5th Circuit Bankruptcy Summary: Baker v. Cage (In re Whitley), No. 12-41125 (5th Cir. Dec. 16, 2013).
James Whitley was a serial bankruptcy filer and all around bad guy. He is currently serving a life sentence for sexually harassing a minor. About a month prior to that conviction, his latest Chapter 13 bankruptcy case had been dismissed with prejudice. On the same day as his criminal conviction, Whitley transferred two pieces of real property to an entity controlled by his bankruptcy attorney, Reese Baker. Then about two months after that, the bankruptcy court vacated its prior dismissal order and converted Whitley’s Chapter 13 case to Chapter 7.
There were liens on the properties that were transferred to Baker and, prior to the bankruptcy court vacating the previous dismissal order, the properties were purchased by Baker’s entity at a foreclosure sale. Thereafter, the Chapter 7 Trustee in Whitley’s Chapter 7 case sued Baker alleging that the transfers were fraudulent and also alleging that the transfers (which were without notice to the bankruptcy court and without court authority) were in breach of Baker’s fiduciary duty to Whitley.

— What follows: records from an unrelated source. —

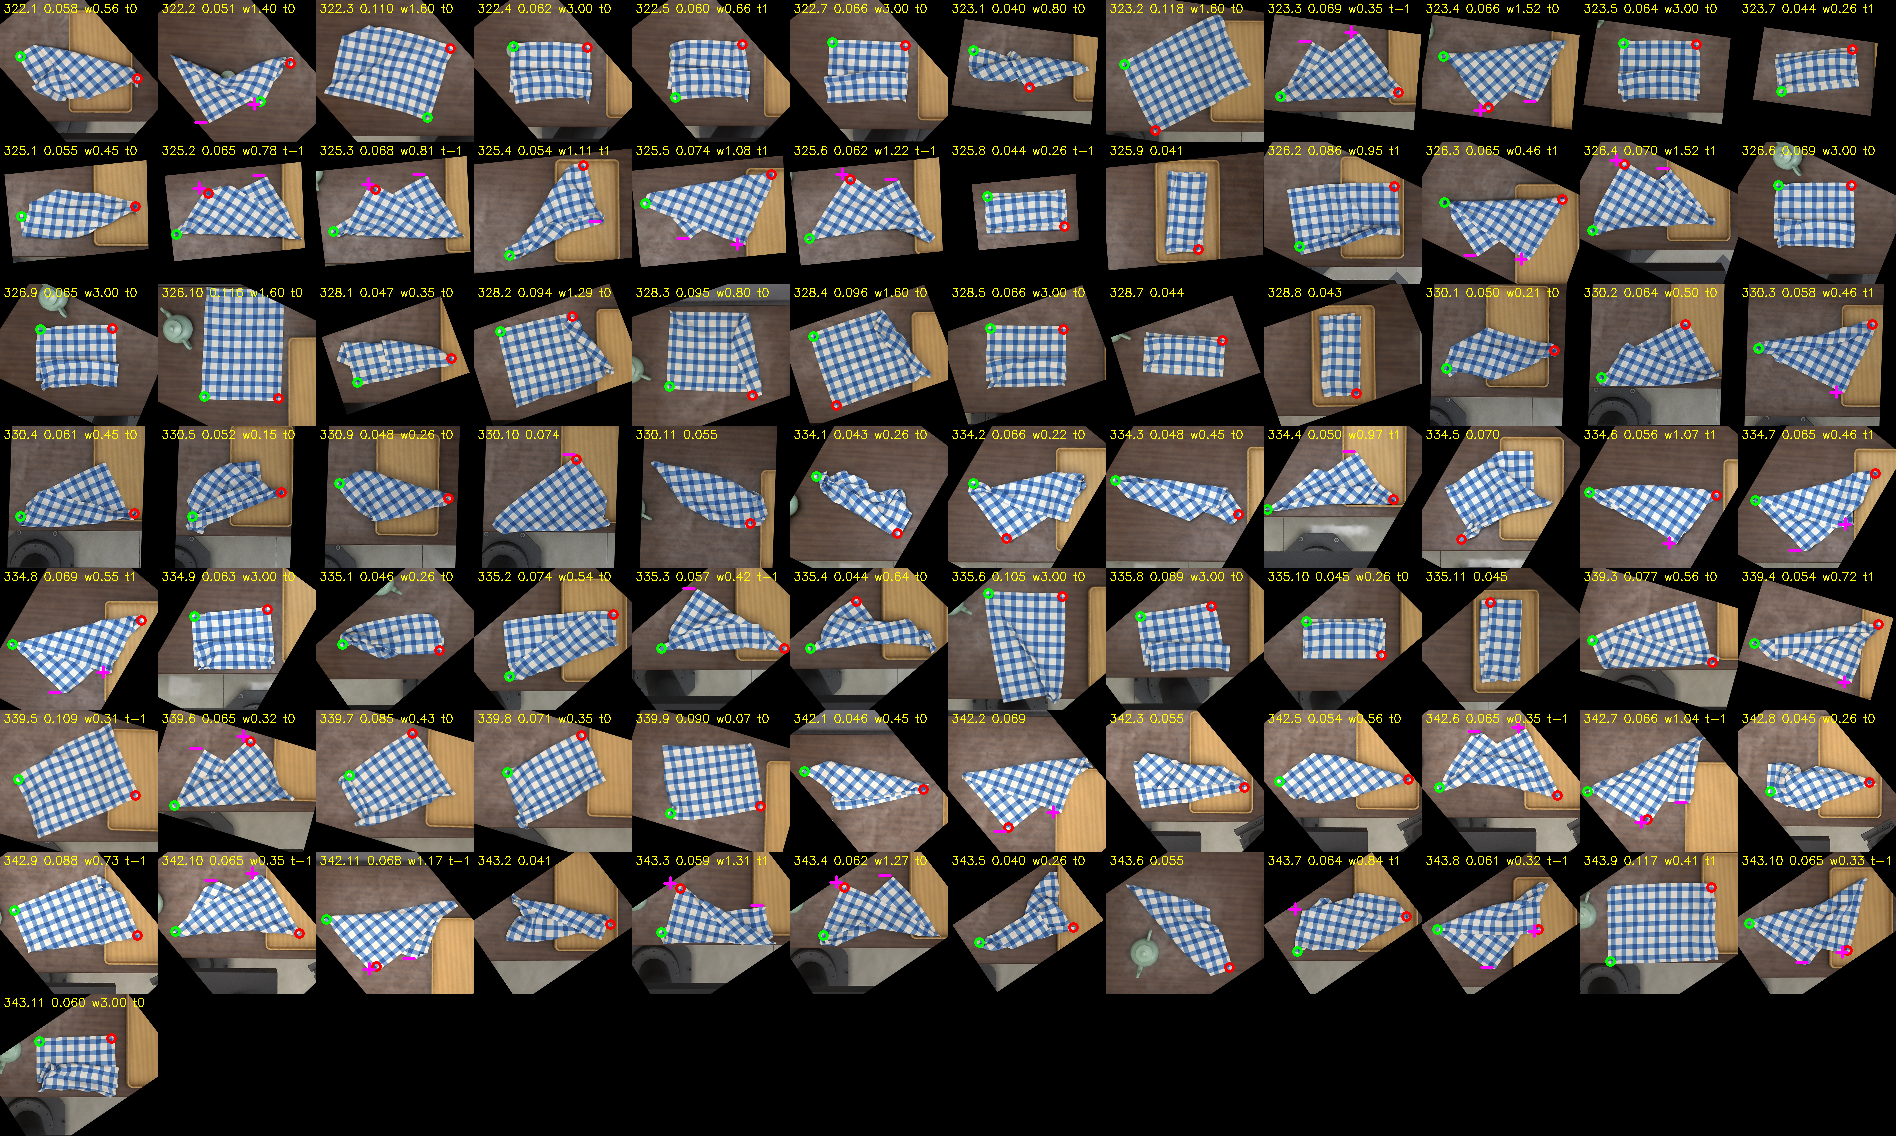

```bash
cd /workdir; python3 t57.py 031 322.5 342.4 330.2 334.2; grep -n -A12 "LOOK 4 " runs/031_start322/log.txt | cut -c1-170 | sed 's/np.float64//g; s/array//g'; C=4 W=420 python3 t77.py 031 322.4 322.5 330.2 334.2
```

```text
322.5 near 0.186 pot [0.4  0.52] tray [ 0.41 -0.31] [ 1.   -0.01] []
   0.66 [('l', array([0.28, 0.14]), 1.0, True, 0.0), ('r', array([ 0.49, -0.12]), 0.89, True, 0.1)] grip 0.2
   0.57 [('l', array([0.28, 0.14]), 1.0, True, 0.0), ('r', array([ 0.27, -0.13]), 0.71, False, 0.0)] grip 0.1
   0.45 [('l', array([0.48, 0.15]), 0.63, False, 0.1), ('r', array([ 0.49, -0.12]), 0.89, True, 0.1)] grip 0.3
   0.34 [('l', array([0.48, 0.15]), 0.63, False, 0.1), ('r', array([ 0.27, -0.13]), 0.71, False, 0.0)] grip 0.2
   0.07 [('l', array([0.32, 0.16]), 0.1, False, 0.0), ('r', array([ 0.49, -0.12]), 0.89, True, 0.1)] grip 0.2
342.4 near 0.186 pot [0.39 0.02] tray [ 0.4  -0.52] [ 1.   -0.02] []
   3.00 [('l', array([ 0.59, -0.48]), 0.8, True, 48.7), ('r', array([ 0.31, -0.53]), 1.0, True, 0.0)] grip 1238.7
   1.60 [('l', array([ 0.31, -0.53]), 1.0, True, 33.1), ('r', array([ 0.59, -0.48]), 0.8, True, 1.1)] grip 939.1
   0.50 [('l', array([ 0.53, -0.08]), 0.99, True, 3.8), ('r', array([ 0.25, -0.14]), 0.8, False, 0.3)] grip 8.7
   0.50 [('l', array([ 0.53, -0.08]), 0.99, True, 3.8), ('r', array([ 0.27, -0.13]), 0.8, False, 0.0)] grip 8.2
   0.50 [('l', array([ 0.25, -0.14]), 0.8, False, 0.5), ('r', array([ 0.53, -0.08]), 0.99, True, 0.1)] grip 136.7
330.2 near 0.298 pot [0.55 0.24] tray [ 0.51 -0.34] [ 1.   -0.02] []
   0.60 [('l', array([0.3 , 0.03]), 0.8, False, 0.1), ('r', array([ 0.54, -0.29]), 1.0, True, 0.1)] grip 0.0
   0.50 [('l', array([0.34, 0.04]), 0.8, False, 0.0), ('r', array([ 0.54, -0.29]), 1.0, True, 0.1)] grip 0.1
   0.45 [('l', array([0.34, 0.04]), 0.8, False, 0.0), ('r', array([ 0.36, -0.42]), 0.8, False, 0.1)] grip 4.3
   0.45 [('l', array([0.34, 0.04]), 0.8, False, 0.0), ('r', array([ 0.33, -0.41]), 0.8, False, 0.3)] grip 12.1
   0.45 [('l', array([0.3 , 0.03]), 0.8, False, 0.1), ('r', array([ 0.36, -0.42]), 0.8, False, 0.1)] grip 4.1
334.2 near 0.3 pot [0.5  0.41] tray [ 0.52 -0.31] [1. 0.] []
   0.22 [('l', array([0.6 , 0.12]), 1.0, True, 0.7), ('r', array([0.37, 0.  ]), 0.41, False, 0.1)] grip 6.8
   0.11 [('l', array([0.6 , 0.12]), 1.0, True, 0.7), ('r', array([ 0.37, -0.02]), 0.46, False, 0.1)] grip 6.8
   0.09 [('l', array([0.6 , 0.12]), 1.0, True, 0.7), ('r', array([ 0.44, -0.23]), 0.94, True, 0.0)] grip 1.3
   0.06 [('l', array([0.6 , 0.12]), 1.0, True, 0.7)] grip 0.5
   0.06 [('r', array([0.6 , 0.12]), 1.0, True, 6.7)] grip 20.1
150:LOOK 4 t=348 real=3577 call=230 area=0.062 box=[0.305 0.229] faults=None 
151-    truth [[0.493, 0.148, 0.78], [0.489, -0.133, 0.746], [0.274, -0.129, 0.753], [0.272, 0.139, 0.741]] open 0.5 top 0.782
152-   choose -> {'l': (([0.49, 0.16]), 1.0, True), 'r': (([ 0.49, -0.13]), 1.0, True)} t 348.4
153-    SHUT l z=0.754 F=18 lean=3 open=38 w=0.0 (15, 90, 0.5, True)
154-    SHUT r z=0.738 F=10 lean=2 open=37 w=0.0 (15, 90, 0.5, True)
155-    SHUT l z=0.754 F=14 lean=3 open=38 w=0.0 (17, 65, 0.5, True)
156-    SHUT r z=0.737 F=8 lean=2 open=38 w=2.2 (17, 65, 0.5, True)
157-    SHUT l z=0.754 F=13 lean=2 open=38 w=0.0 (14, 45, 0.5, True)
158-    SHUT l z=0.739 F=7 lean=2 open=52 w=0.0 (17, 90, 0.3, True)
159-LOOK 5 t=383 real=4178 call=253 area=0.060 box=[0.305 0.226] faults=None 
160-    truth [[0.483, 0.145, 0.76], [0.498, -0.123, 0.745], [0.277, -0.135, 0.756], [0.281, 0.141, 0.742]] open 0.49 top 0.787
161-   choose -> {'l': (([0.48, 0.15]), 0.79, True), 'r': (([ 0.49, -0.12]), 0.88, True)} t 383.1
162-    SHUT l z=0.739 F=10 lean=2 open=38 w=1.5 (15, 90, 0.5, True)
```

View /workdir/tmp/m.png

The bankruptcy court framed the matter under Bankruptcy Code section 329 to determine whether Baker was required to disgorge the fees he was paid relating to Whitley’s bankruptcy cases. The total fees were $12,074. Judge Bohm held a multi-day hearing on the issue and concluded that Baker was required to return the $12,074, plus the two properties. Baker did not quarrel with the $12,074 disgorgement, but argued that he should not be required to return the properties because he paid $98,775 for them and that the sanction therefore was denying him both the compensation, plus $98,775. Judge Bohm said that the payments were to retain “ill-gotten gains” and the payments had no relevance to whether the properties should be returned to the estate. The district court affirmed.
The Fifth Circuit agreed that section 329 clearly allows a bankruptcy court to enter an order requiring fees to be disgorged. But, the sanction is this case went beyond the fees to include the value of these properties. The court also noted that bankruptcy courts have the power to issue disciplinary sanctions that could have included return of the properties. But, the bankruptcy court’s ruling was based only on section 329 and a record had not been established about the value of the properties and whether that entire value should be included as a disciplinary sanction. The court therefore reversed and remained for further proceedings on the issue.
The ultimate lesson in this case is that if you are seeking disgorgement plus other damages, you cannot rely solely on section 329 and you must lay down a sufficient evidentiary record for those other sanctions.